Wednesday, October 31, 2012

Silly Season



I never thought I would say this, but will this election just be finished already??  That’s right….will the presidential election and the Titans football season just mercifully end??  [I did NOT expect this fall to be so joyless.] 

Maybe it’s because Obama is no longer winning by 9 points over humanoid Mitt Romney.  Maybe it’s because I get more emails with presidential campaign solicitations than I EVER got on Viagra or Nigerian lottery winnings.  Maybe it’s because I don’t even know what we’re arguing about on Benghazi.  

But whatever the reason, I…the person most responsible for sky-rocketing political blog click-throughs…. am ready for This.  Election.  To.  End.  Then at least I can get back to wine bar bookkeeping. 

As we get into the last few weeks of the various congressional campaigns, here is just a sampling of the really critical issues we are debating out there:

  • In the Missouri senate race [which really has to perform somersaults of impropriety in order to push “legitimate rape” off the front page] Rep. Todd Akin described Claire McKaskill as a dog.  While Senator McKaskill was with her dying mother.  First…..you are quite the charmer, Mr. Akin.  Second, I pay pretty close attention to politics and Claire McKaskill is NOT the Senator I would liken to a canine.  After all, Senator Joe Lieberman and Droopy Dog were separated at birth. 

  • In the Connecticut Senate race, former World Wrestling Federation CEO [ummmm.....shouldn’t we get to stop right there??] Linda McMahon describes her Medicare position: “Here’s what I’m going to say on this issue today. In terms of reforming and revising Social Security and Medicare, I really will not talk about specifics until we’re in a bipartisan way in Congress.”  First of all, who talks like that?  [Being “in a bipartisan way” sounds a LOT like an unwanted pregnancy - which seems like a subject Republicans should just stay away from].   Second, what is it with the current uber-trend where we voters are told not to worry our pretty little heads about all those really complicated issues going on in our country?? 
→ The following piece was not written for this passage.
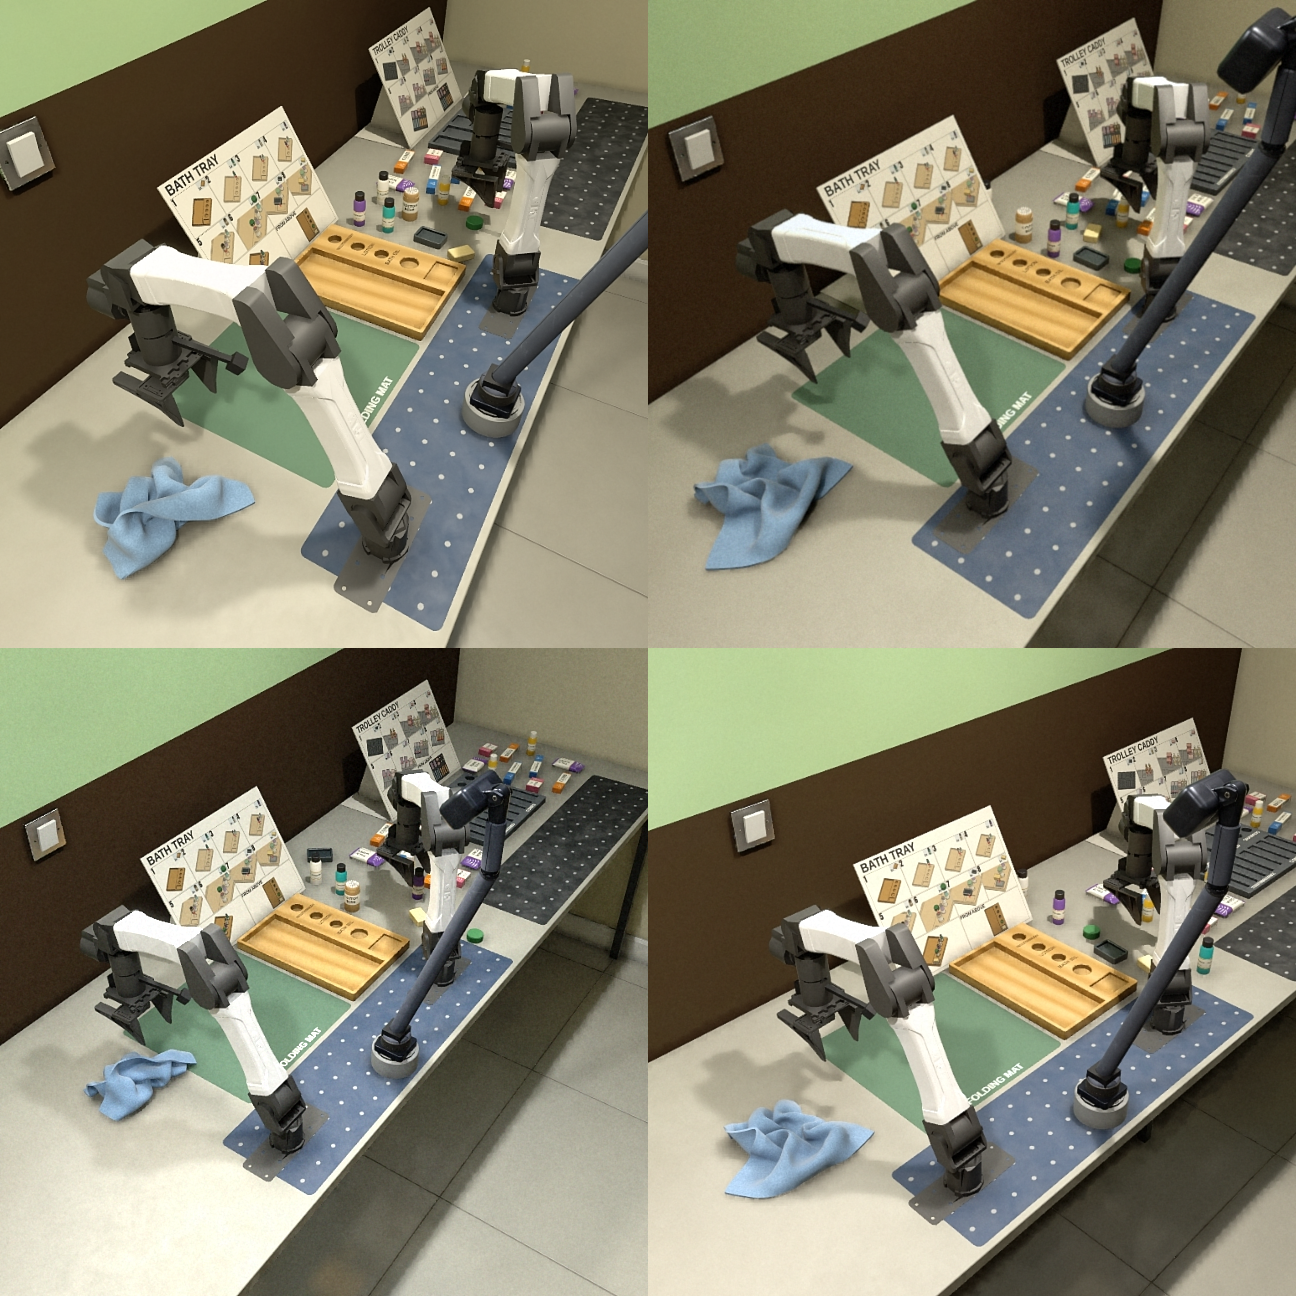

  • In the three dozen political blogs I read each day [no wonder somebody’s AP checks to wineries are all late], the authors are struggling to come up with new and exciting ways to reference the states they cover.  After all, there are only so many times you can say “the Senate race in North Dakota”.  So bring on the references to the Roughrider, Peach Garden, and Flickertail State.  [the Flickertail State??  I did not make that up!]  I had to look up which state was the Mountain State....and I. Was. Born. There.  We need to end this thing before I am on a nickname basis with all 50 states. 


  • And the most obvious reason we need this election to be over? Real TV networks continue to interview Donald Trump.  Need I say more? 

Honestly – at this point I think the winner would be whichever candidate promised to suspend any and all usage of “and I approved this message”.